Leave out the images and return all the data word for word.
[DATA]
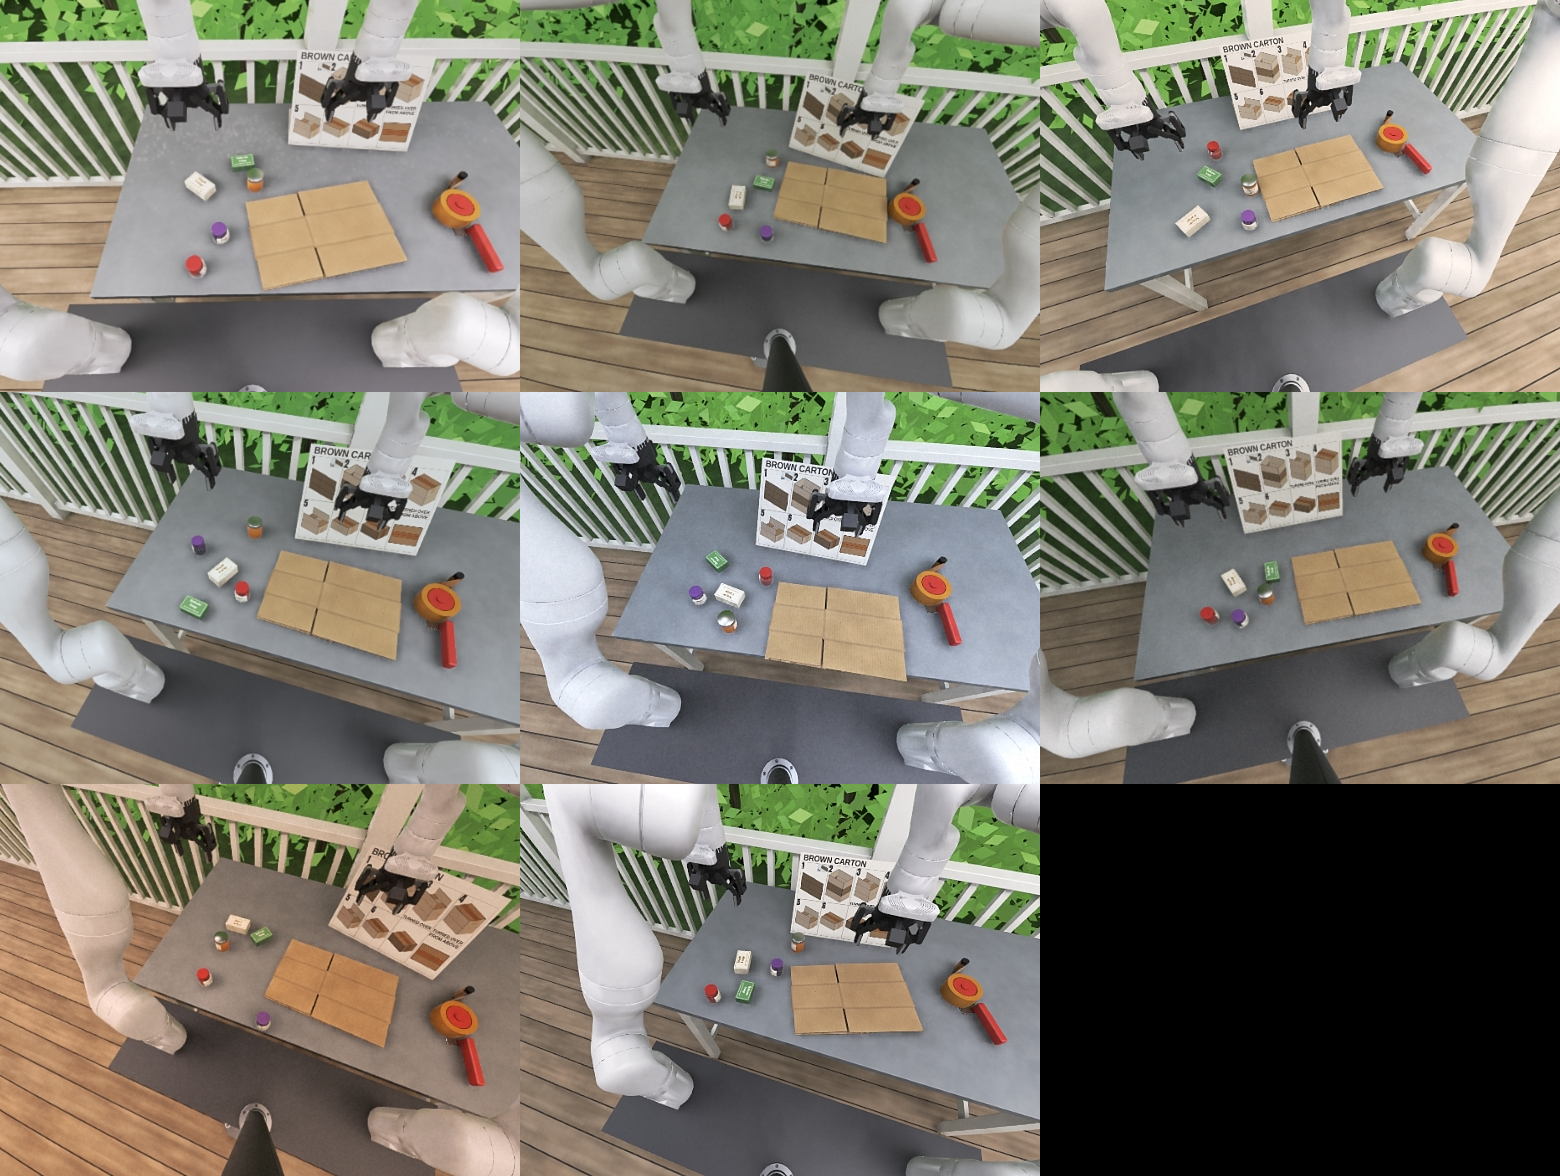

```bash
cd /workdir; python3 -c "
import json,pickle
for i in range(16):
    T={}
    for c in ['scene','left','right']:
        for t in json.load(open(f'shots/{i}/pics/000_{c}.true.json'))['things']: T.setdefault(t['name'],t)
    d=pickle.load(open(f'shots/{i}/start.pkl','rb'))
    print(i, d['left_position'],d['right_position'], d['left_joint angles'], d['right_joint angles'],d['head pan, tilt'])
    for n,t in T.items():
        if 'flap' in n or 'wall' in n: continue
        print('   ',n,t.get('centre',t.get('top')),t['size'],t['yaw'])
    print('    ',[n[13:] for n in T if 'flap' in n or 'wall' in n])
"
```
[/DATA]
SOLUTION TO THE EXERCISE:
```bash
cd /workdir; python3 -c "
import json,pickle
for i in range(16):
    T={}
    for c in ['scene','left','right']:
        for t in json.load(open(f'shots/{i}/pics/000_{c}.true.json'))['things']: T.setdefault(t['name'],t)
    d=pickle.load(open(f'shots/{i}/start.pkl','rb'))
    print(i, d['left_position'],d['right_position'], d['left_joint angles'], d['right_joint angles'],d['head pan, tilt'])
    for n,t in T.items():
        if 'flap' in n or 'wall' in n: continue
        print('   ',n,t.get('centre',t.get('top')),t['size'],t['yaw'])
    print('    ',[n[13:] for n in T if 'flap' in n or 'wall' in n])
"
```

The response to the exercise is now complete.